Fashion illustration and technical sketches are part of the design process. The designer creates a road map for patternmakers, sewers and cutters to follow by taking initial design concepts and transforming the sketches into illustrations by adding colour and fabric textures. Most designers use illustration or technical sketch templates for repeated styles each season, which are commonly referred to as flats. Drawing these illustration and technical sketch templates enables new designers to familiarise themselves with fabrics' natural drape and silhouettes.
- Skill level:
Things you need
- Sketch pad
- Drawing pencil (your medium choice)
- Models (optional)
Draw your fashion illustration in your sketch pad in your chosen medium. Start with an easy design, such as a model in a basic, black sheath dress. Look through haute couture fashion magazines and study the stylised figures generally associated with fashion illustration. Note how each illustrator draws the model's face, hair and garment, as well as what medium he uses, such as pastel, charcoal, wax crayon, marker, watercolour or drawing pencils.
Draw nine horizontal lines in your sketch pad with your pencil. Keep your illustration in view. Space each line equally. The bottom line represents your feet, the second represents your calves, followed by the knees, thighs, abdomen, your elbows and waist on the same line, and your chest and chin. The top line rests over the head. Keep in mind these are guide points only.
Regardless of how unique your illustration is, make sure your sketch displays basic anatomical knowledge.
Sketch an outline stylised figure of the illustration you chose in Step 1, within the guidelines. Keep in mind that stylised figures are modified. Generally the head is smaller, the neck is slimmer and longer, and the legs and thighs are longer and leaner. Practice these stylised figures using different garment combinations, such as a top with a pant, or a jacket and skirt. These outlines are your templates for future sketches. Make several copies if you'd like.
Sketch different body poses. Once you have mastered the guidelines, sketch poses with different garment combinations. You do not have to use the guidelines. It is best to work with models and have them stand in poses such as looking downward, leaning slightly back, holding a bag or with their hands on their hips. This helps you study the body's weight distribution, which is key to fashion illustration.
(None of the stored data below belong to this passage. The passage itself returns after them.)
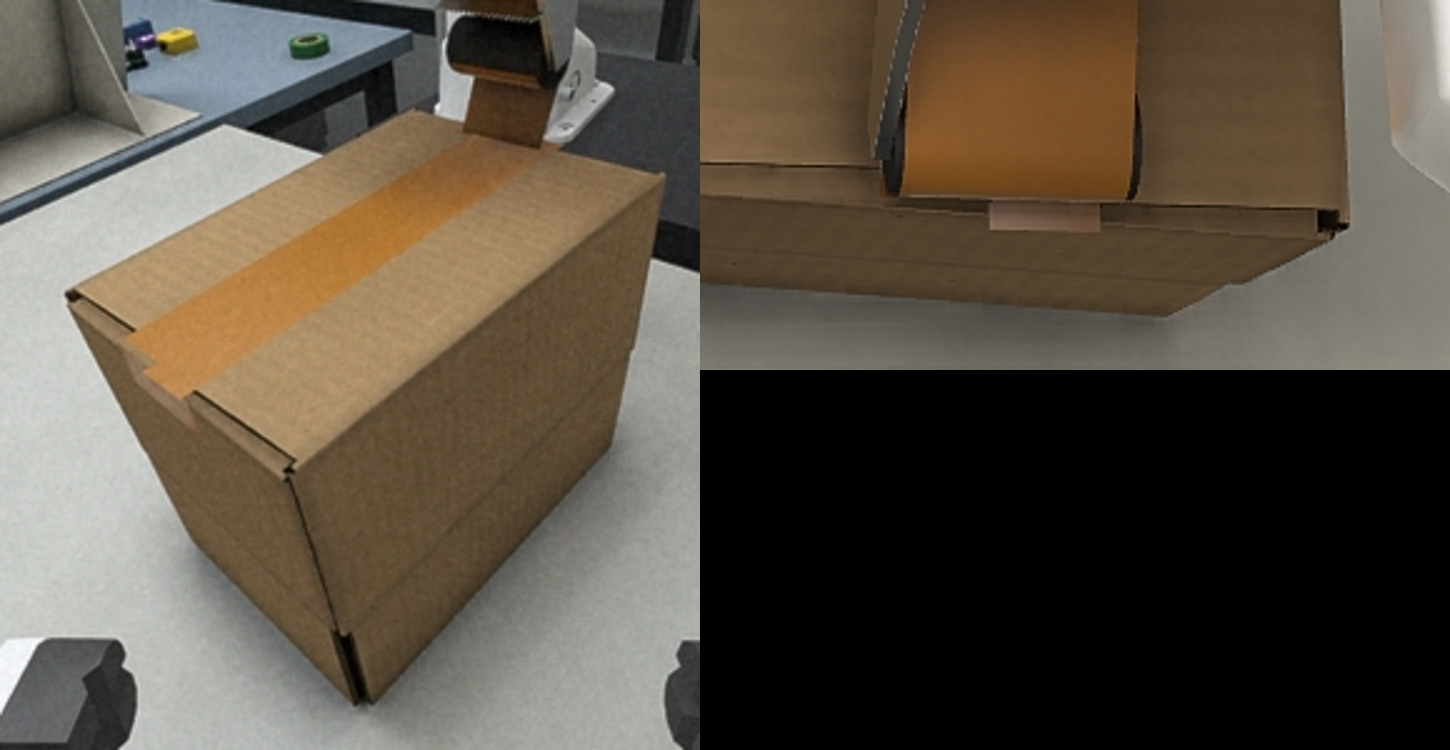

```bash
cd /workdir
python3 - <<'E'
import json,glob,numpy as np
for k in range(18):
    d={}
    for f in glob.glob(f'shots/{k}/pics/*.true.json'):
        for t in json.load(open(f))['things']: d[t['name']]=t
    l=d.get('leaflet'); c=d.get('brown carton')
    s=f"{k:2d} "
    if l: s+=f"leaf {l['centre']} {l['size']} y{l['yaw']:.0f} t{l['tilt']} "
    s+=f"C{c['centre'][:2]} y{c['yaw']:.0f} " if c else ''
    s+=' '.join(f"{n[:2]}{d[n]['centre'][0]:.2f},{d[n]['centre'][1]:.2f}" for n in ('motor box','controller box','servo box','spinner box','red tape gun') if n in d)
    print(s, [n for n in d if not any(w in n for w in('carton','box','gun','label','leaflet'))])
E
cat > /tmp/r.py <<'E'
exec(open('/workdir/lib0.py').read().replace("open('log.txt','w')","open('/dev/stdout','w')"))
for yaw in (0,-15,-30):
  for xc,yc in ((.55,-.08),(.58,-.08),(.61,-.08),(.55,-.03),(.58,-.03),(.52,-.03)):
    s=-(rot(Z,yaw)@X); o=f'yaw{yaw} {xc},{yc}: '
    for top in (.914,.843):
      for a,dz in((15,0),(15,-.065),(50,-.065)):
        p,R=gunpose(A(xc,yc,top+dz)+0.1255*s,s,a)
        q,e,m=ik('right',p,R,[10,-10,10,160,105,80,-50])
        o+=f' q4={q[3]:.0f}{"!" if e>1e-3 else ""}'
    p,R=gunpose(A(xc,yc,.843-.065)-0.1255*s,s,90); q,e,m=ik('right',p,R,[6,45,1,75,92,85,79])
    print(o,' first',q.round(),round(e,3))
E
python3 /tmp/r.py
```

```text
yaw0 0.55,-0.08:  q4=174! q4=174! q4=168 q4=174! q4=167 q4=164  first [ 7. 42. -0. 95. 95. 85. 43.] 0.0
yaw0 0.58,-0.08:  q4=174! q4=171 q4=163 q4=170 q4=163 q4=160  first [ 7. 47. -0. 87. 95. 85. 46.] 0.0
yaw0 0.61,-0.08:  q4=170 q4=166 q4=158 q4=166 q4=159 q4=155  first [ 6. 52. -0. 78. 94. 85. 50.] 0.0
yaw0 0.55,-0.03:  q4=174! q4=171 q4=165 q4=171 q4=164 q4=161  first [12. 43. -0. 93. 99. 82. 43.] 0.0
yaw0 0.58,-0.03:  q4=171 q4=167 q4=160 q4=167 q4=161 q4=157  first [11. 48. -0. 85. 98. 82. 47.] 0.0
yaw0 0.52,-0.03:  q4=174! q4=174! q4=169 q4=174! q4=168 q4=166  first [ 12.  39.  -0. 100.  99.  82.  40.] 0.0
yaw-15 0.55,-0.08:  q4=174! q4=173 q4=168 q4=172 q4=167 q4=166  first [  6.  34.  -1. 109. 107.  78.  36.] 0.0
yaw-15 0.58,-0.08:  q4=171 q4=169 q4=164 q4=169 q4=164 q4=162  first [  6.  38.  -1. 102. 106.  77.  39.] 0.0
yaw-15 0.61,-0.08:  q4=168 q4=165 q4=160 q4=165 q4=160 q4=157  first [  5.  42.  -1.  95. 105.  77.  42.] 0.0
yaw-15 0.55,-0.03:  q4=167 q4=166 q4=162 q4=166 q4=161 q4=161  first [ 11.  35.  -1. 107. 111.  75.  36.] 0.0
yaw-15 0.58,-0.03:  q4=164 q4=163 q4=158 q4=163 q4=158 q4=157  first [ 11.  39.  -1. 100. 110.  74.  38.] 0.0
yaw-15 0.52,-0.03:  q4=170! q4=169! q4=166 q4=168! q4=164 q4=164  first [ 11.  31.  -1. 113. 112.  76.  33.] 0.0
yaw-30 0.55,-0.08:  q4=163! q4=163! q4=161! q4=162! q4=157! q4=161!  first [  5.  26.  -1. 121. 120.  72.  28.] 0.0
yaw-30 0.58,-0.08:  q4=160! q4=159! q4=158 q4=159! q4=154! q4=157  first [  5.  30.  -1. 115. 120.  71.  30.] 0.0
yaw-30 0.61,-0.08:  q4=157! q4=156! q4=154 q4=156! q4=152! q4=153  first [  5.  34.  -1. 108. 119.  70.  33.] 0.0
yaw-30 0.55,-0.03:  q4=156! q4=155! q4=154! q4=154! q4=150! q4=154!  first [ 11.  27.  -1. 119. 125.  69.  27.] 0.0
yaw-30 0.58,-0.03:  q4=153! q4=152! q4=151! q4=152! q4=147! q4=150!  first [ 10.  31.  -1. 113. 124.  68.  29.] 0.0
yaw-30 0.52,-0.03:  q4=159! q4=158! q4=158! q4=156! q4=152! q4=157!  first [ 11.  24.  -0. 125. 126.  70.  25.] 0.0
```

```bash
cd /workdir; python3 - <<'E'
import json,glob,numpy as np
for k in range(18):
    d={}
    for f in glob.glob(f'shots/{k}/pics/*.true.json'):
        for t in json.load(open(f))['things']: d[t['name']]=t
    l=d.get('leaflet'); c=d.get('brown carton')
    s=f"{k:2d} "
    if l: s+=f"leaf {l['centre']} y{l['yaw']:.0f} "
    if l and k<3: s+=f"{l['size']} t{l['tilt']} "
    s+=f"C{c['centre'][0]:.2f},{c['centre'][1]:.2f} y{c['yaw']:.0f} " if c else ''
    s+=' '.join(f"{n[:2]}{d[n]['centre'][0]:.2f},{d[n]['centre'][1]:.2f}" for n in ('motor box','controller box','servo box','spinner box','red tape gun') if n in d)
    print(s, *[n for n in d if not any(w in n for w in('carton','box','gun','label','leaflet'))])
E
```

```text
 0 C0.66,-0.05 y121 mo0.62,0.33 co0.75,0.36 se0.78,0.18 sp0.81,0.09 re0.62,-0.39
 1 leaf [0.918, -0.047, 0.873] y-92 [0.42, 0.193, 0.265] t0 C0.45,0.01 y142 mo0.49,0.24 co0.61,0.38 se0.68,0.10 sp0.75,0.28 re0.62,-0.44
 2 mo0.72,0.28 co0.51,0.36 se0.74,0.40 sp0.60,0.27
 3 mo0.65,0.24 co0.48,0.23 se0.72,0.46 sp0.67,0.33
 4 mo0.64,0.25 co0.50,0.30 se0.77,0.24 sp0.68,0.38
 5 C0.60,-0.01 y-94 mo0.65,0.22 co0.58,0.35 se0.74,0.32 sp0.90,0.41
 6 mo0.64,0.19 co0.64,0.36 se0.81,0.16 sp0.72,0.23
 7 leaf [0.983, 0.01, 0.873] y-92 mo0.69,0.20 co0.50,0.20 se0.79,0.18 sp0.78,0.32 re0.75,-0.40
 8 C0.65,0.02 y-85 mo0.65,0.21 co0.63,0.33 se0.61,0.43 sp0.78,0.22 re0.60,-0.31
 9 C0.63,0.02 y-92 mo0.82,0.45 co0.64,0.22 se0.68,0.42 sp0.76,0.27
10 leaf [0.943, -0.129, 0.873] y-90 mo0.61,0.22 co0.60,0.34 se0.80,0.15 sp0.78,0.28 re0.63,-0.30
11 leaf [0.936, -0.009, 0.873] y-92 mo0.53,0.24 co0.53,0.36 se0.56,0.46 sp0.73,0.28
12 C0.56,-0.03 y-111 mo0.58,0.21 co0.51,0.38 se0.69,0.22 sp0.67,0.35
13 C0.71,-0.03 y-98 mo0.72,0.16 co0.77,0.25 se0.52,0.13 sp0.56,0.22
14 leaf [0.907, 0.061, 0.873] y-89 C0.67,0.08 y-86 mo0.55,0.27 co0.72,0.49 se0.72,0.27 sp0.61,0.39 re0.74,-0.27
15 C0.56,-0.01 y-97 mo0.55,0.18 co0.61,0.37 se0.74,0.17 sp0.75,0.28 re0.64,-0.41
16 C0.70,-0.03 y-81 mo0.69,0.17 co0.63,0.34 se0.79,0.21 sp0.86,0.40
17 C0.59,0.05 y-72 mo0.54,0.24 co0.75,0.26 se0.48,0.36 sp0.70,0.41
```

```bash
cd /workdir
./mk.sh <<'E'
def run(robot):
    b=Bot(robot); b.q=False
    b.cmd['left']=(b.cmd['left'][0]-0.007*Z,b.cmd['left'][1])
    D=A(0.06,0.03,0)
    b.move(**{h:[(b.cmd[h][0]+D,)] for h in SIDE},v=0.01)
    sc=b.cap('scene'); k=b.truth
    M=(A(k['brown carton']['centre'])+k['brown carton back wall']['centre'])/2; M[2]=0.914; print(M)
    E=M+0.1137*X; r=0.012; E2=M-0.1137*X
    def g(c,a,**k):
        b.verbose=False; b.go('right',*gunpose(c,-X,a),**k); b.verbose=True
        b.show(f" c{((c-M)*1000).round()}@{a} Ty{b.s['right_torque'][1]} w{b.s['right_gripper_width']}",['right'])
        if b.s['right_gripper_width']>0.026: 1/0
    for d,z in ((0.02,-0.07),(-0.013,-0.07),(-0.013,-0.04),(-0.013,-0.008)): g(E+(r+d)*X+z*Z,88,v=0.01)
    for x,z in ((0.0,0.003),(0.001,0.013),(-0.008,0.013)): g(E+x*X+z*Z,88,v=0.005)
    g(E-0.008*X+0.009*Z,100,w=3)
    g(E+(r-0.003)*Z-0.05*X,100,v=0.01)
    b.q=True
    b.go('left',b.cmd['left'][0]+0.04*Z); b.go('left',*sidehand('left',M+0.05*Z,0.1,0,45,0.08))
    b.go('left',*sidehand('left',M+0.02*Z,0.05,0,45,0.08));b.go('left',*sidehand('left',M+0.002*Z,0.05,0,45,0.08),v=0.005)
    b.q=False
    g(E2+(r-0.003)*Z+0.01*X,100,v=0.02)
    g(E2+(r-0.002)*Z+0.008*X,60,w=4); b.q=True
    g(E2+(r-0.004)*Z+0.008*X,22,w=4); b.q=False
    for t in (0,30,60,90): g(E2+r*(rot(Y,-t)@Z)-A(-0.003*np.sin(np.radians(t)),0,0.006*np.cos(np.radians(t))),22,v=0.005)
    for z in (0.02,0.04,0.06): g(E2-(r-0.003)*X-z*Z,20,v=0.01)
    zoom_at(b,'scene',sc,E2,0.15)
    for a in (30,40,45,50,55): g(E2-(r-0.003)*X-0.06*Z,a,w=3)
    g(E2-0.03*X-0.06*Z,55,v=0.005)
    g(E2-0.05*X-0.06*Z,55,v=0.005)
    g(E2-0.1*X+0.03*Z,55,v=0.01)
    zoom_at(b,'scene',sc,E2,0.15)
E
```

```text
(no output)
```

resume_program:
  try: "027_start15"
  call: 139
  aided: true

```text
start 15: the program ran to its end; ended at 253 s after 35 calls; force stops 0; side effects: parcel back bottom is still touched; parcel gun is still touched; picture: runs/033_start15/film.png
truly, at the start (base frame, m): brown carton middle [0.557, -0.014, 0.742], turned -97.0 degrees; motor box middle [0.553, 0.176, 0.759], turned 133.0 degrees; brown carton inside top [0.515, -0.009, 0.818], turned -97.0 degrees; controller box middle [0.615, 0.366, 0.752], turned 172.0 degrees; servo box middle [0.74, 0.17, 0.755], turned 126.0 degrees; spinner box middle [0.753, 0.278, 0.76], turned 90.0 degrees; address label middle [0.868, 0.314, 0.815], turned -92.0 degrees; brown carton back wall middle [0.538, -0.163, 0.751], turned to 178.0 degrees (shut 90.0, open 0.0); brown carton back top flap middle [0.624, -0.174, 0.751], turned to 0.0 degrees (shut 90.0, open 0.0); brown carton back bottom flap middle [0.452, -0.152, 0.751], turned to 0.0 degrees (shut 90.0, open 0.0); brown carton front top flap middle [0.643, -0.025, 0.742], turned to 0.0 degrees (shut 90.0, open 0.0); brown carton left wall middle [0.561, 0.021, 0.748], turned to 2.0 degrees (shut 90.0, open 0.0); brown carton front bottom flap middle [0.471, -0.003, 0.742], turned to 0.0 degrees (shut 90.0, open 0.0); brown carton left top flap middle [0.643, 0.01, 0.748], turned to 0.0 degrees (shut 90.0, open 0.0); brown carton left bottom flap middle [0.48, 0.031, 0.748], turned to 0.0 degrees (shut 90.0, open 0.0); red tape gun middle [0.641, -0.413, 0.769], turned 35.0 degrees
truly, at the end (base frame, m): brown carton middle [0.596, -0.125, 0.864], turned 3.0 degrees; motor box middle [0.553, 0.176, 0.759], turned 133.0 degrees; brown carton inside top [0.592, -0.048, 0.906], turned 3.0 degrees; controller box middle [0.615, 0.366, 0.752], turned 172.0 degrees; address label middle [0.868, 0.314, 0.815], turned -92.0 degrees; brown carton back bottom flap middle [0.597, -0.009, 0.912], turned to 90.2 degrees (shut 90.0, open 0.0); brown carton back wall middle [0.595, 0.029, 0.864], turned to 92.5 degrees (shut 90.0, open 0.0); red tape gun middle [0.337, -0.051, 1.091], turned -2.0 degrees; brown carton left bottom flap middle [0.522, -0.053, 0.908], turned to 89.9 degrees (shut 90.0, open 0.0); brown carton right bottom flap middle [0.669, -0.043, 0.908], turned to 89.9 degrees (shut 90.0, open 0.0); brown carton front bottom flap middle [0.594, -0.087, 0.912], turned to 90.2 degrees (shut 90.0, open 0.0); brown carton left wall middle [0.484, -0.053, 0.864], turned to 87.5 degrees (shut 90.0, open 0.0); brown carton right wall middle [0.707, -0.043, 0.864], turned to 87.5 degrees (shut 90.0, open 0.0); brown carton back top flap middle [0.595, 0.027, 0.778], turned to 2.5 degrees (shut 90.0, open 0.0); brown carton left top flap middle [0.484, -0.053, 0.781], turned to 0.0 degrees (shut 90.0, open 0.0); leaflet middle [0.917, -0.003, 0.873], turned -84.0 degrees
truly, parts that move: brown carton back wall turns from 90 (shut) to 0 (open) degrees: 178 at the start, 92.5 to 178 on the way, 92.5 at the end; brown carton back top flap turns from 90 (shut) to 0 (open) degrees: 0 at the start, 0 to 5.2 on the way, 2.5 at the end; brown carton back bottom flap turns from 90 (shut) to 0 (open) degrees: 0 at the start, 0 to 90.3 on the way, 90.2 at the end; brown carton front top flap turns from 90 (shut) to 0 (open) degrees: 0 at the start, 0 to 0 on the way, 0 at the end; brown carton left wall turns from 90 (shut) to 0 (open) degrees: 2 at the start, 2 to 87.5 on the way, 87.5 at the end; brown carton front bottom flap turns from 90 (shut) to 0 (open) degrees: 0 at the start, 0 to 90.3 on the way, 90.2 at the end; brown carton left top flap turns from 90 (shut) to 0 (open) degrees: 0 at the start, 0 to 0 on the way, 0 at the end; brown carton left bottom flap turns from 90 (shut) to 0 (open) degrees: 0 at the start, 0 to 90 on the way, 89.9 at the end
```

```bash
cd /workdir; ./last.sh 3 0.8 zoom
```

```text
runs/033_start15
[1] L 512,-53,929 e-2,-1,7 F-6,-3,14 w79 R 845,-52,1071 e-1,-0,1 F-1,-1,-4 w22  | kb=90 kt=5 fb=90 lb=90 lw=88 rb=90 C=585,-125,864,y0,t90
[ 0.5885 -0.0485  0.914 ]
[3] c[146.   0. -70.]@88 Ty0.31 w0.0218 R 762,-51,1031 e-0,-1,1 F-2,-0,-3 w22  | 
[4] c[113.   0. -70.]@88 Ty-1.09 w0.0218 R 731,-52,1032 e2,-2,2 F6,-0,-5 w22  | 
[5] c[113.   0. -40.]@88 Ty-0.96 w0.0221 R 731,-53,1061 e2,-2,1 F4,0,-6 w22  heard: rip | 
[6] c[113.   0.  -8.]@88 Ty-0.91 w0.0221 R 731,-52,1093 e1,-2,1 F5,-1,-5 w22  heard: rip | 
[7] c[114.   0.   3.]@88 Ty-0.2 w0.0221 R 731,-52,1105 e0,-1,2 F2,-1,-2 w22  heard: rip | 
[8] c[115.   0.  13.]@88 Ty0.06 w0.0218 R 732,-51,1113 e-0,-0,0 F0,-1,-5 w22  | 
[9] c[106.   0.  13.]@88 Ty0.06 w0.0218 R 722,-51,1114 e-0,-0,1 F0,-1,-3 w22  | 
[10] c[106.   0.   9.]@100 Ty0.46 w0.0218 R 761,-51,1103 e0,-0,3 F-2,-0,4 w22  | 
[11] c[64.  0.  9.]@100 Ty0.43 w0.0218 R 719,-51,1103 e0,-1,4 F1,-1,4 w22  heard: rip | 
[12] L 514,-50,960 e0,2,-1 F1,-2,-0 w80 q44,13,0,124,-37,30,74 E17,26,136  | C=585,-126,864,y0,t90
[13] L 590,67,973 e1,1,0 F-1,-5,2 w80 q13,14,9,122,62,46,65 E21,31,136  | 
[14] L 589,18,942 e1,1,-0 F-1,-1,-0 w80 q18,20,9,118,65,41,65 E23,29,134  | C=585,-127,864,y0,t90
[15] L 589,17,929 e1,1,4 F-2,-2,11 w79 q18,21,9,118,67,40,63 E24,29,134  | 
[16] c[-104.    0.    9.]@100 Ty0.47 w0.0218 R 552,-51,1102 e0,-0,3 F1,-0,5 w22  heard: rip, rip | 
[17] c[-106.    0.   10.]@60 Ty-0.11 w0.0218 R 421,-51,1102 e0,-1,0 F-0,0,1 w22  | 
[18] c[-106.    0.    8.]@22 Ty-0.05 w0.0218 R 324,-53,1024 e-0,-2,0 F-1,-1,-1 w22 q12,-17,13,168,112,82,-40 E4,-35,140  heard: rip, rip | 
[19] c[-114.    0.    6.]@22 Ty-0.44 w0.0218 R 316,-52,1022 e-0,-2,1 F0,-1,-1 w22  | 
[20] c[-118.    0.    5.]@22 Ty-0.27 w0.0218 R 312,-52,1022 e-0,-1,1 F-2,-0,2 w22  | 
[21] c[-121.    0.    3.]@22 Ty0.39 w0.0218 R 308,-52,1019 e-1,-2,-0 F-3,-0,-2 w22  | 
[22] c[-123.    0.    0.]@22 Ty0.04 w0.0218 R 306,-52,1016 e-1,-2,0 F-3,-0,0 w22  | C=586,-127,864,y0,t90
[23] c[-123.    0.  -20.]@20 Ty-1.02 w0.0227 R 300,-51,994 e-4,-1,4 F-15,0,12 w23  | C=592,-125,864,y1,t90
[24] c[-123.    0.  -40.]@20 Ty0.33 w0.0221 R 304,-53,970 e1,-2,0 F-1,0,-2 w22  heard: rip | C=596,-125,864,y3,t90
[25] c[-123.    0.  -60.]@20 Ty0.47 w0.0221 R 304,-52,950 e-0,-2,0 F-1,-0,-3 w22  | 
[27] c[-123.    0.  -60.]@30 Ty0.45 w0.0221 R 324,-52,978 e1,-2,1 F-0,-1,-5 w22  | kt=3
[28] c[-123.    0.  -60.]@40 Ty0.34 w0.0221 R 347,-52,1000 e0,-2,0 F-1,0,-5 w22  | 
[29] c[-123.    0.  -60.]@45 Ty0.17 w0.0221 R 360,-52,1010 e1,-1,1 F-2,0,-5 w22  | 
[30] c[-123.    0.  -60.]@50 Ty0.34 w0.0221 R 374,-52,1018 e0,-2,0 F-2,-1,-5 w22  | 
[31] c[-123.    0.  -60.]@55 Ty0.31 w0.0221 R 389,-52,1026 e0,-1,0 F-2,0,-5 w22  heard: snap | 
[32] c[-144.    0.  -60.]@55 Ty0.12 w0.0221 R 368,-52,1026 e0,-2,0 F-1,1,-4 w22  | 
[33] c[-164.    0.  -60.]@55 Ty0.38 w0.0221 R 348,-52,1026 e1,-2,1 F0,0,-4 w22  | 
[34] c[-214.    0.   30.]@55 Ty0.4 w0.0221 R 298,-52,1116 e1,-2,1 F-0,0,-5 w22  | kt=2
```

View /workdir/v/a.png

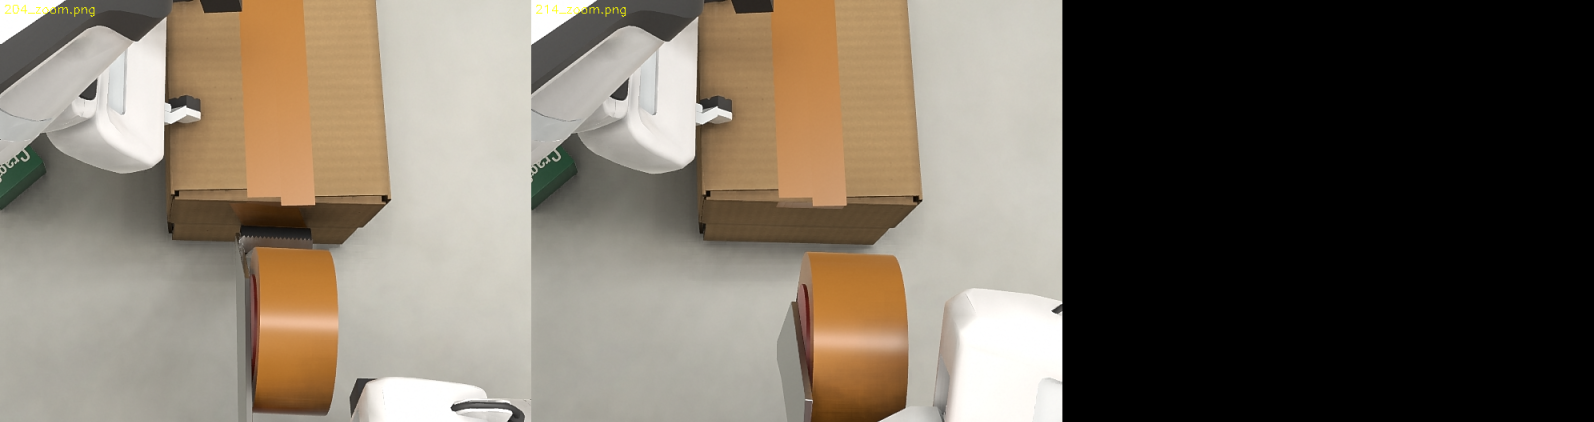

Sketch the outline of the poses. These outlines are your template for future sketches. Once you have your stylised figure in your desired poses, trace over the template and add different garment silhouettes and clothing details.
Draw the garment's outline. Choose your category, such as blouses, trousers, jeans, skirts or dresses. Each garment category has a specific silhouette, such as a contoured shape, flared leg cuff or an A-line sweep. The outline drawings are the start of the template. These templates are commonly known as technical sketches—or flats—within the fashion industry.
Add within the silhouette design details that will be repeated. For example, if your template is a polo knit top and you will be repeating set-in sleeves, a front dropped shoulder seam and bottom hem side slits, draw these details into your template. Leave blank areas within your template for design details you will alter, such as different front placket lengths or chest pockets.
Draw within your template the garment's silhouette fit details, such as darts, pleats or a significant drape. Add to your template only the fit details that will be repeated in future styles. For example, if you are repeating a tailored skirt with darts as part of your collection, draw the darts within the skirt template. You can use the same skirt template and change other details, such as adding front pockets, seam work or side slits. Make copies of your templates for future designs.